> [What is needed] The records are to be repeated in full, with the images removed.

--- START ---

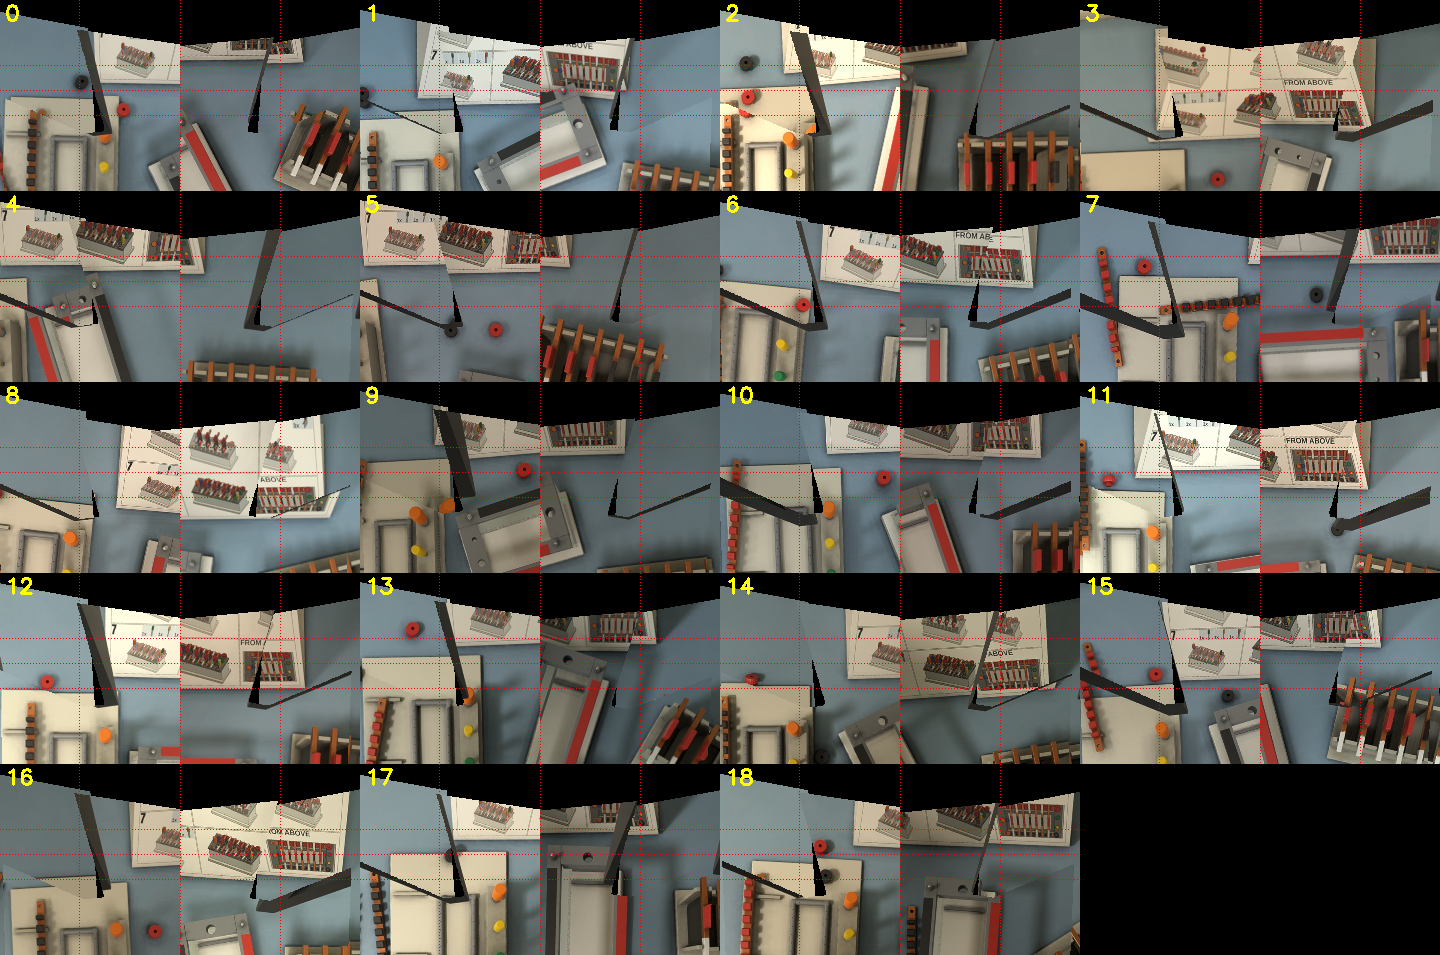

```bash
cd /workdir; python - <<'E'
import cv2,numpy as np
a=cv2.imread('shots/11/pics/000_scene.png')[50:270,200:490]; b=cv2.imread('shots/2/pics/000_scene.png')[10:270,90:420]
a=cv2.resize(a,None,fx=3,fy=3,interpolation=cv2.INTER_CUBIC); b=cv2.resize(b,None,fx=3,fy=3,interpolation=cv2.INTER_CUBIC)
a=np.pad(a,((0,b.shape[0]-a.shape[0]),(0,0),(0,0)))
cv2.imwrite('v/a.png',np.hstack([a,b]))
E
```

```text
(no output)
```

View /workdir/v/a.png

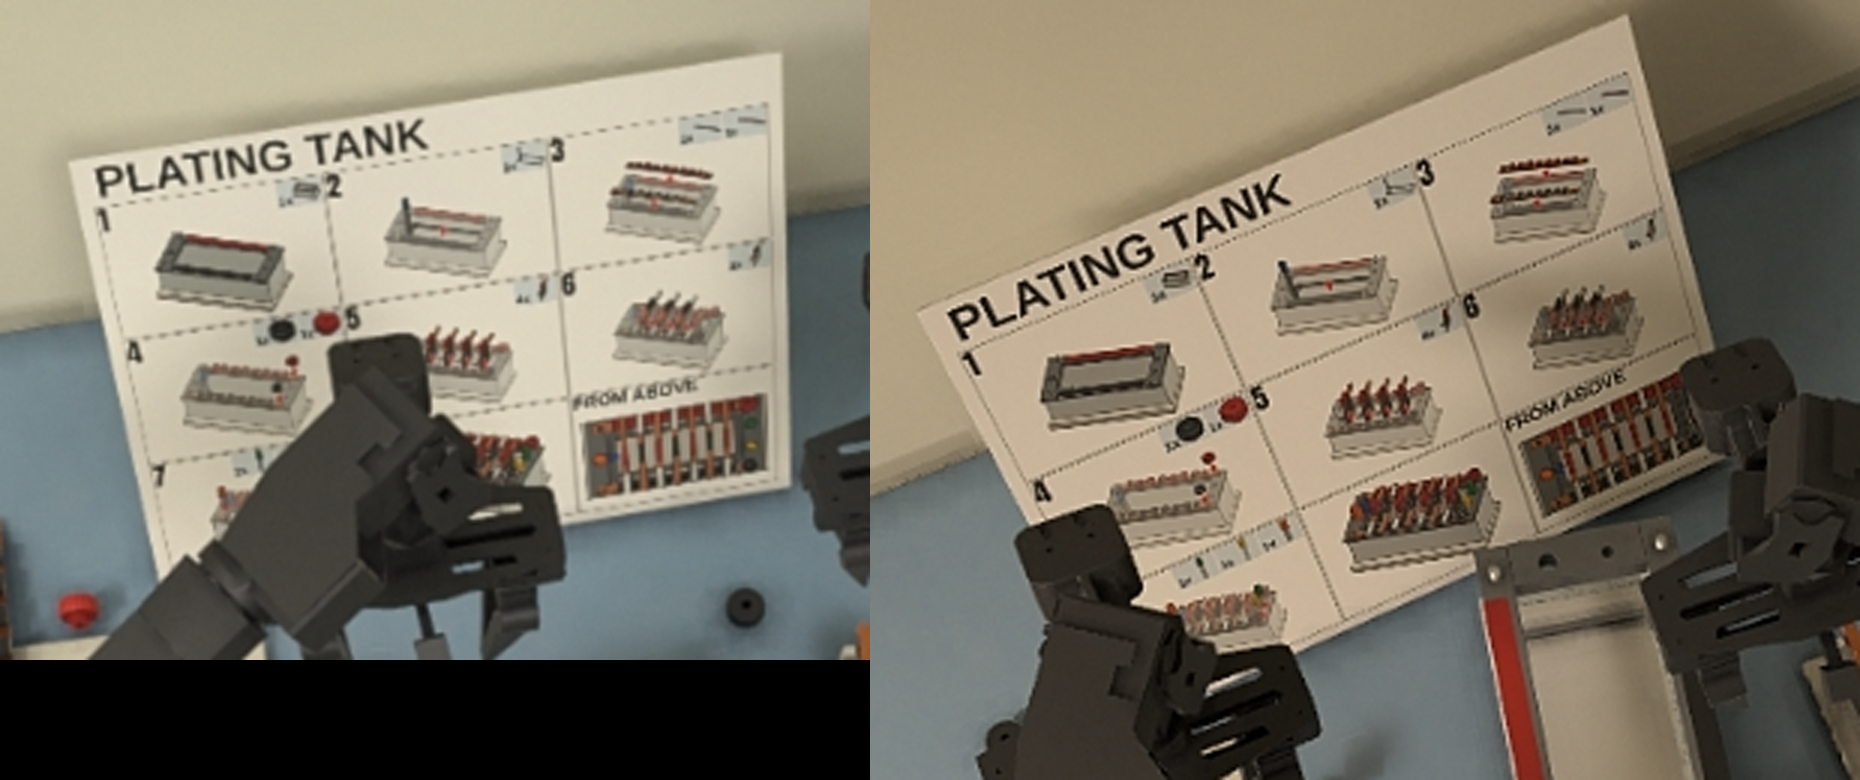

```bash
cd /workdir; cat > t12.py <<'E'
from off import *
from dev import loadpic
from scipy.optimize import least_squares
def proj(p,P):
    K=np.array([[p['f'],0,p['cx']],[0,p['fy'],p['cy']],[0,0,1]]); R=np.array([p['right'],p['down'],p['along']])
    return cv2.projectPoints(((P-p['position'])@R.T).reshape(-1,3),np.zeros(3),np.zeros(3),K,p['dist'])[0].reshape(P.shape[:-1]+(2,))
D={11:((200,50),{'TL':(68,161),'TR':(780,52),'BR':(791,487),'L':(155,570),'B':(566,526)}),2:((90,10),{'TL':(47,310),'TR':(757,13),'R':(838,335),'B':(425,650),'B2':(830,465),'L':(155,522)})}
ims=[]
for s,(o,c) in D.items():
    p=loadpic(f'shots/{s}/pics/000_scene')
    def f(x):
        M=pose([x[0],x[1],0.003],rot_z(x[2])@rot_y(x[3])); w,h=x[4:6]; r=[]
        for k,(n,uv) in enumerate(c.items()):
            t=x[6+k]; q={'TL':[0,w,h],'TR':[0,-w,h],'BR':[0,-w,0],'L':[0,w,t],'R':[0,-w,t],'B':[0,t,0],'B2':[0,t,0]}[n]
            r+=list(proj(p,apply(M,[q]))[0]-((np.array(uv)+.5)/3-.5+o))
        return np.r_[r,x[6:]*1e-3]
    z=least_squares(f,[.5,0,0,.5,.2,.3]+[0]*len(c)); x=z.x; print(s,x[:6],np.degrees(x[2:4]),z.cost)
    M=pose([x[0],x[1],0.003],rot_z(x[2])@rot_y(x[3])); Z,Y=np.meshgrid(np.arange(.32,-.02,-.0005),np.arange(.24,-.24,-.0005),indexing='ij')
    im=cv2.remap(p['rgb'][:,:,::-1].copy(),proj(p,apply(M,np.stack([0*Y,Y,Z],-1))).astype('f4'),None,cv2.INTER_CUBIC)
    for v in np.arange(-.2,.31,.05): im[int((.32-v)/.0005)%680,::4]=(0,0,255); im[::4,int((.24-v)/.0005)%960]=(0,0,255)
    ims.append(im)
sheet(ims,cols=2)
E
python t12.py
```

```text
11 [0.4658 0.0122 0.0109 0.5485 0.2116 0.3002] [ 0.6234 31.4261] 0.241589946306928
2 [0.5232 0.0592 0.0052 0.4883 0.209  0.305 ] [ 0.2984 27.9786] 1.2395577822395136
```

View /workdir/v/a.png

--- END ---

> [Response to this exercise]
```bash
cd /workdir; python - <<'E'
import cv2,numpy as np
a=cv2.imread('shots/11/pics/000_scene.png')[50:270,200:490]; b=cv2.imread('shots/2/pics/000_scene.png')[10:270,90:420]
a=cv2.resize(a,None,fx=3,fy=3,interpolation=cv2.INTER_CUBIC); b=cv2.resize(b,None,fx=3,fy=3,interpolation=cv2.INTER_CUBIC)
a=np.pad(a,((0,b.shape[0]-a.shape[0]),(0,0),(0,0)))
cv2.imwrite('v/a.png',np.hstack([a,b]))
E
```

```text
(no output)
```

View /workdir/v/a.png


```bash
cd /workdir; cat > t12.py <<'E'
from off import *
from dev import loadpic
from scipy.optimize import least_squares
def proj(p,P):
    K=np.array([[p['f'],0,p['cx']],[0,p['fy'],p['cy']],[0,0,1]]); R=np.array([p['right'],p['down'],p['along']])
    return cv2.projectPoints(((P-p['position'])@R.T).reshape(-1,3),np.zeros(3),np.zeros(3),K,p['dist'])[0].reshape(P.shape[:-1]+(2,))
D={11:((200,50),{'TL':(68,161),'TR':(780,52),'BR':(791,487),'L':(155,570),'B':(566,526)}),2:((90,10),{'TL':(47,310),'TR':(757,13),'R':(838,335),'B':(425,650),'B2':(830,465),'L':(155,522)})}
ims=[]
for s,(o,c) in D.items():
    p=loadpic(f'shots/{s}/pics/000_scene')
    def f(x):
        M=pose([x[0],x[1],0.003],rot_z(x[2])@rot_y(x[3])); w,h=x[4:6]; r=[]
        for k,(n,uv) in enumerate(c.items()):
            t=x[6+k]; q={'TL':[0,w,h],'TR':[0,-w,h],'BR':[0,-w,0],'L':[0,w,t],'R':[0,-w,t],'B':[0,t,0],'B2':[0,t,0]}[n]
            r+=list(proj(p,apply(M,[q]))[0]-((np.array(uv)+.5)/3-.5+o))
        return np.r_[r,x[6:]*1e-3]
    z=least_squares(f,[.5,0,0,.5,.2,.3]+[0]*len(c)); x=z.x; print(s,x[:6],np.degrees(x[2:4]),z.cost)
    M=pose([x[0],x[1],0.003],rot_z(x[2])@rot_y(x[3])); Z,Y=np.meshgrid(np.arange(.32,-.02,-.0005),np.arange(.24,-.24,-.0005),indexing='ij')
    im=cv2.remap(p['rgb'][:,:,::-1].copy(),proj(p,apply(M,np.stack([0*Y,Y,Z],-1))).astype('f4'),None,cv2.INTER_CUBIC)
    for v in np.arange(-.2,.31,.05): im[int((.32-v)/.0005)%680,::4]=(0,0,255); im[::4,int((.24-v)/.0005)%960]=(0,0,255)
    ims.append(im)
sheet(ims,cols=2)
E
python t12.py
```

```text
11 [0.4658 0.0122 0.0109 0.5485 0.2116 0.3002] [ 0.6234 31.4261] 0.241589946306928
2 [0.5232 0.0592 0.0052 0.4883 0.209  0.305 ] [ 0.2984 27.9786] 1.2395577822395136
```

View /workdir/v/a.png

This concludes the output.